The Stiff Upper Lip Read online

Page 7


  The news hit me like a ton. It was like somebody had just told me: Hey fella, the world’s not round, it’s a cube and right over here’s where you fall off. I’d been flim-flammed all right; and beaten to an omelette for my pains, but right then I couldn’t think by whom. Oh sure, by a blonde, but also by a spade called Roscoe, and maybe Odessa too, defunct, and in addition by everybody who came into my head, from the Bobby Goldsteins, father and son, to old Mrs. Hotchkiss in the Third Grade. By everybody and nobody in sum, and they were all there in my head, having a fine old rampage, and I coulnd’t put any of it together then, there was too much noise from the party inside.

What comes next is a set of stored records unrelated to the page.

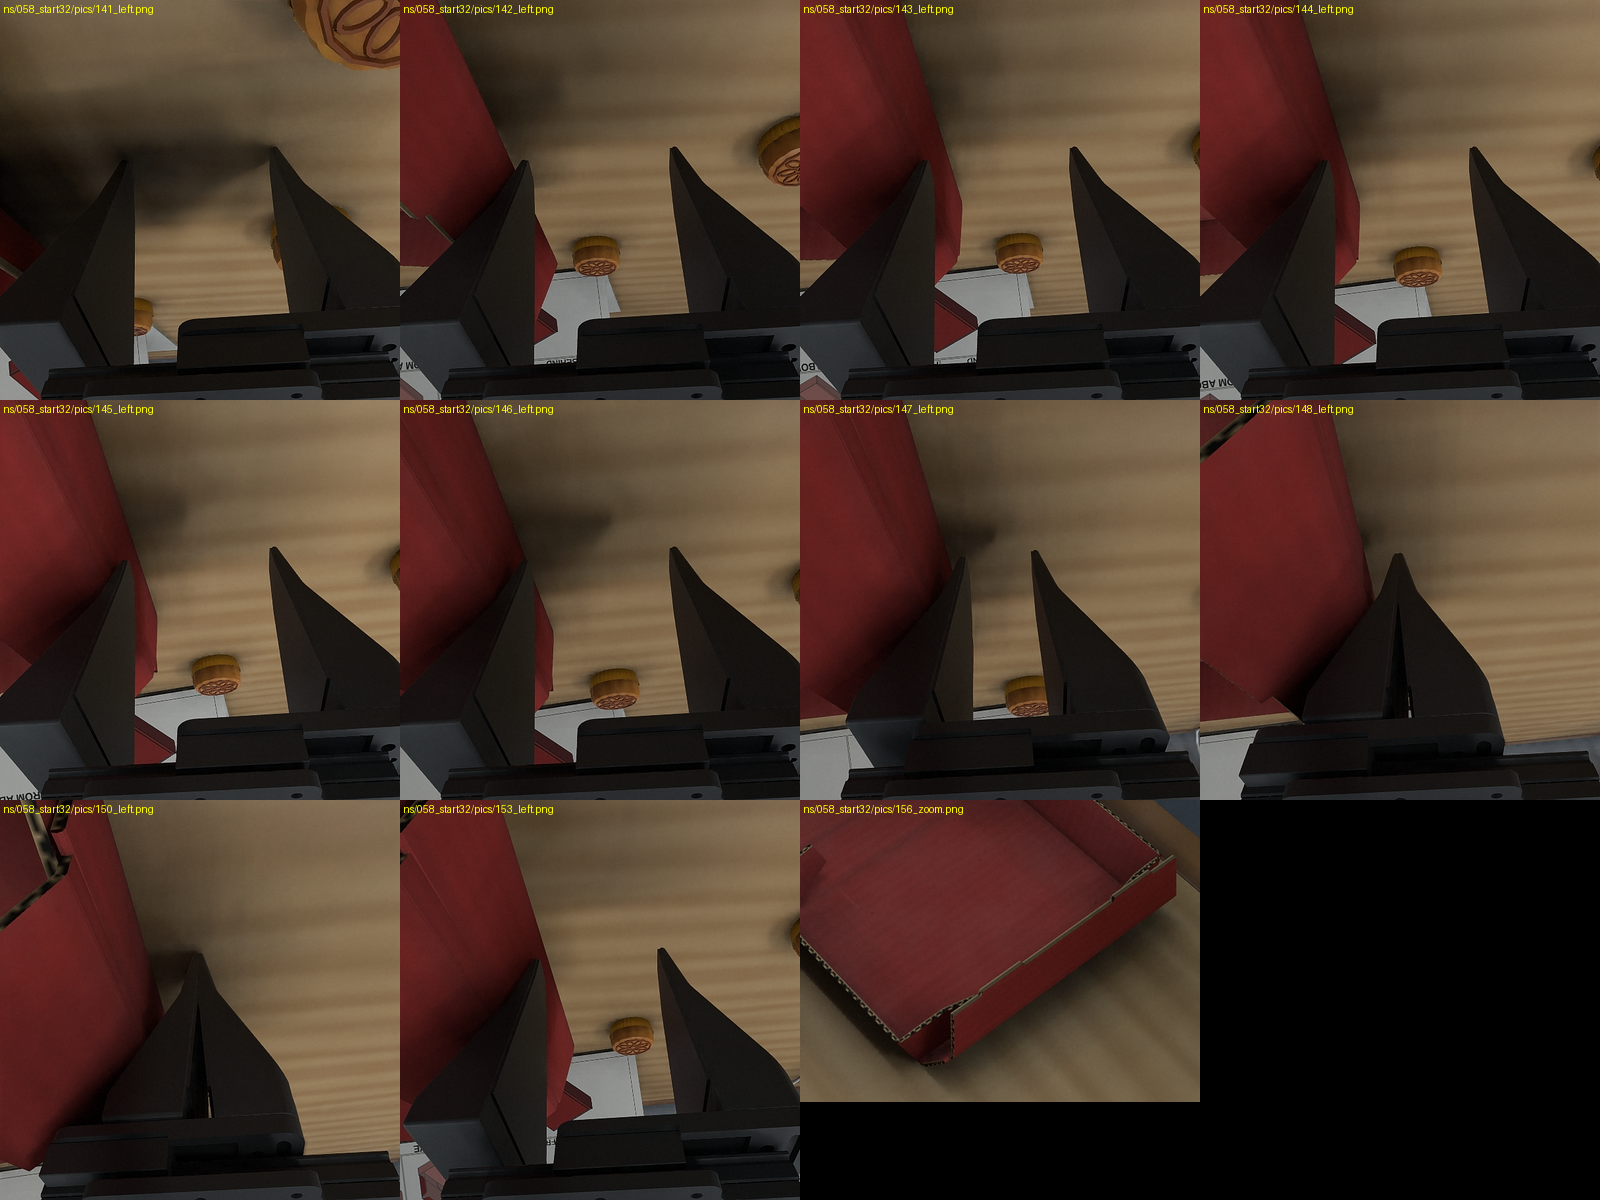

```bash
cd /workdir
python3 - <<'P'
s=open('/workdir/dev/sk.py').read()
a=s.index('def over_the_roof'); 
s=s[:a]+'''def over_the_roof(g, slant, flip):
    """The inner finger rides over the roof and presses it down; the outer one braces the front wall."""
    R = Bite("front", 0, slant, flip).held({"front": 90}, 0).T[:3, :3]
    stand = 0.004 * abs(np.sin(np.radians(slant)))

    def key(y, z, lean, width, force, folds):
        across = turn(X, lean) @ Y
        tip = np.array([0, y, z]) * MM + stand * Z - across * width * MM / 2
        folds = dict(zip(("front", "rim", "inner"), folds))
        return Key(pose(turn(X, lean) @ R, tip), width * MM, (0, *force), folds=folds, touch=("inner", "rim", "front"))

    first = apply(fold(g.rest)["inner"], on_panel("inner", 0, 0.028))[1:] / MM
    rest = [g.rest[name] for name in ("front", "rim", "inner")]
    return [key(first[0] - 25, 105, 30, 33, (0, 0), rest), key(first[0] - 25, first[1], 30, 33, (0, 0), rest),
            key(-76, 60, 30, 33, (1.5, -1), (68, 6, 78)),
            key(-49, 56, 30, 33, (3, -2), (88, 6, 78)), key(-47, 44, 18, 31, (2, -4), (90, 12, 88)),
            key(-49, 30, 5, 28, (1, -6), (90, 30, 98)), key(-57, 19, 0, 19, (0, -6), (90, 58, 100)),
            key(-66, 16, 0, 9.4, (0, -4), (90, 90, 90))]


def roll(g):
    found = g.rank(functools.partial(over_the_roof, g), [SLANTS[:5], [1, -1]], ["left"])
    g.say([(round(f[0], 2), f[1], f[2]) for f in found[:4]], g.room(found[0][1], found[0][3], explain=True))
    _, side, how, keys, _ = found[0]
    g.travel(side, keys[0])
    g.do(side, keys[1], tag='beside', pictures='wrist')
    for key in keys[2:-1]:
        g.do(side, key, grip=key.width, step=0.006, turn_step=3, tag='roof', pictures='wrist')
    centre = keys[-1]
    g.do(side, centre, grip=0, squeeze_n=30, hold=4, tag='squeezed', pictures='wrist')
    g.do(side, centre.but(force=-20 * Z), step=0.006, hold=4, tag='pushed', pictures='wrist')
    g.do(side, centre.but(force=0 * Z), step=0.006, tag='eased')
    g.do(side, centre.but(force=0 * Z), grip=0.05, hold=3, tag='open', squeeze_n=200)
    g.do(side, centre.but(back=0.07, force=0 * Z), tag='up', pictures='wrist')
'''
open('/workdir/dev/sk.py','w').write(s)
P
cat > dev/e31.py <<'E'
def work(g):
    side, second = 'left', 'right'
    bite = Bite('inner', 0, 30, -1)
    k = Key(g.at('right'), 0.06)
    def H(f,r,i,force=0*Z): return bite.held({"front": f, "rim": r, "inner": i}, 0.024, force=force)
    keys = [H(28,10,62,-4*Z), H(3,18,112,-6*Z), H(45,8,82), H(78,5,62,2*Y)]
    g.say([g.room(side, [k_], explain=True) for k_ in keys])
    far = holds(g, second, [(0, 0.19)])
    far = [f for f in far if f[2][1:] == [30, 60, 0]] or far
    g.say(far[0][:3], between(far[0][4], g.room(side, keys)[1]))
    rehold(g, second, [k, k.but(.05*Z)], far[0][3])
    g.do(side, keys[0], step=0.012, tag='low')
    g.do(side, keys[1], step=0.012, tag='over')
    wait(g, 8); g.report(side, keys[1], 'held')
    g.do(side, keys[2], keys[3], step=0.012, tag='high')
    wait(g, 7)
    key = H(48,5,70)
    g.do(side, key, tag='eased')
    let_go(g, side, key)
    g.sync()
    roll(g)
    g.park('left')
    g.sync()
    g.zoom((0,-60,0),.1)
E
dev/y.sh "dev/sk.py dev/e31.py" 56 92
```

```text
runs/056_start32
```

  Dédé Delatour was trying to tell me something. It had to do with his partners in California, Johnny Vee and friends. Something to the effect that I wasn’t part of their organization, that they hadn’t hired me after all. Oh, but they knew me all right, our paths had crossed before. And Delatour was asking me some question, asked it more than once. But the numbness was leaving my lips now, and they felt big like rubber tires, and somewhere between them and my brain there must have been an accident because the traffic was piled up for miles in both directions.

  “I asked them what they wanted me to do with you,” Delatour was saying. His eyebrows were up. It looked like they were held there by sky-hooks. “Alors …? Don’t you want to know what they said?”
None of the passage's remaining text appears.